Ces nombreux genres assurent de multiples fonctions qui concourent au maintient de l'équilibre social. Ils perpétuent les valeurs culturelles du groupe et transmettent des enseignements portant non seulement sur la langue, la morale sociale en vigueur, les pratiques sociales, les coutumes, les croyances mais aussi sur le milieu naturel dans lequel évoluent les individus.

En effet, c'est le plus souvent au moyen des devinettes que les jeunes apprennent à connaître les caractéristiques des plantes et des animaux.

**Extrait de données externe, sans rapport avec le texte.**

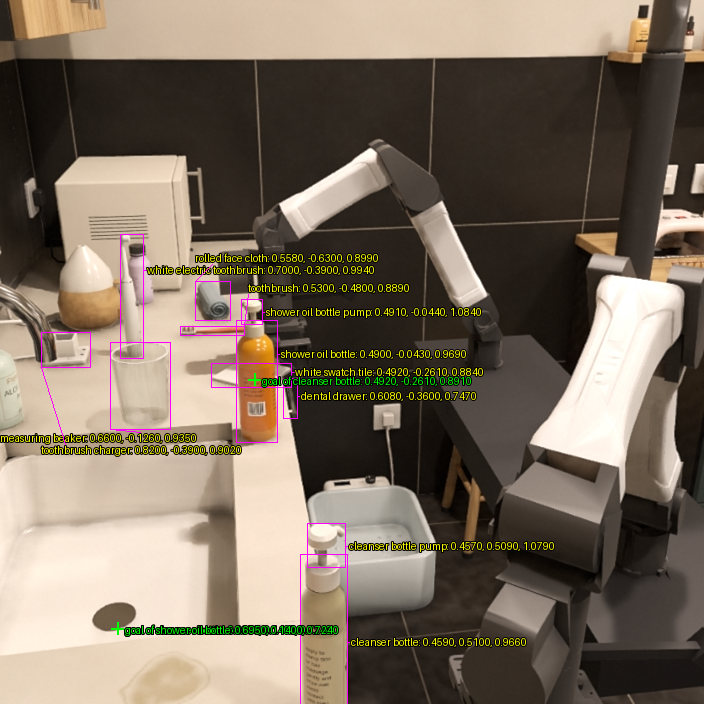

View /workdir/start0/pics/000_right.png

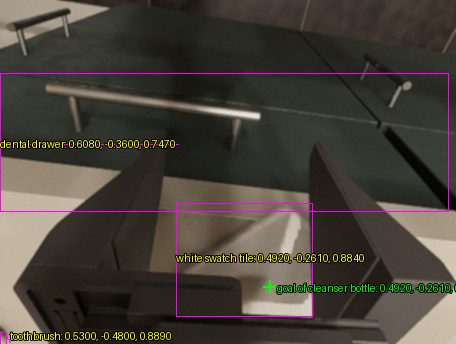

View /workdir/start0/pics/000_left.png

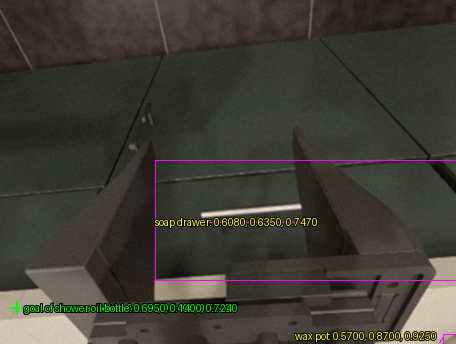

La méthode consiste à présenter la plante ou l'animal à découvrir à partir de traits facilement observables, comme par exemple :

- « Une personne qui vagabonde avec sa maison ? »-La tortue

- « Veux-tu me désigner l'arbre dont le tronc est tout perforé ? »-L'épervier.

- « Connais-tu un enfant qui est né barbu ? »-le maïs

- « Un tronc d'arbre lisse comme un assiette ? »-Le silure

Chez les Myènè, tanga-tanga (compter, compter) est un jeu verbal pratiqué par les enfants qui consiste à citer en comptant rapidement les noms d'animaux vivant sur terre, dans les airs ou dans l'eau. A travers cet exercice l'enfant apprend non seulement à compter mais aussi à connaitre et à distinguer les animaux selon leurs écosystèmes. Le jeu s'ouvre par la question, go ntyé ? Go mbene ? gigono ? (sur terre ? sous l'eau ? dans les airs ?), et il peut se poursuivre par la réponse : gigono (dans les airs). Ainsi l'enfant va énumérer les espèces qu'il connait tout en comptant. Comme par exemple :

- Ogulungu,mori (touraco,un)

- Ibembe,mbani (pigeon,deux) etc .

Ainsi, l'enfant va continuer à citer et à compter jusqu'au nombre qu'il connait. Le même jeu se poursuit, mais cette fois-ci l'enfant ne compte plus à la fin, mais va se rassurer qu'il ne se répète pas les noms des animaux déjà citer. Alors à la réponse go ntyé (sur terre), on aura par exemple :

-Nkambi gnama tanga (l'antilope est un animal, compté)

-Embongo gnama tanga (le lion est un animal, compté) etc.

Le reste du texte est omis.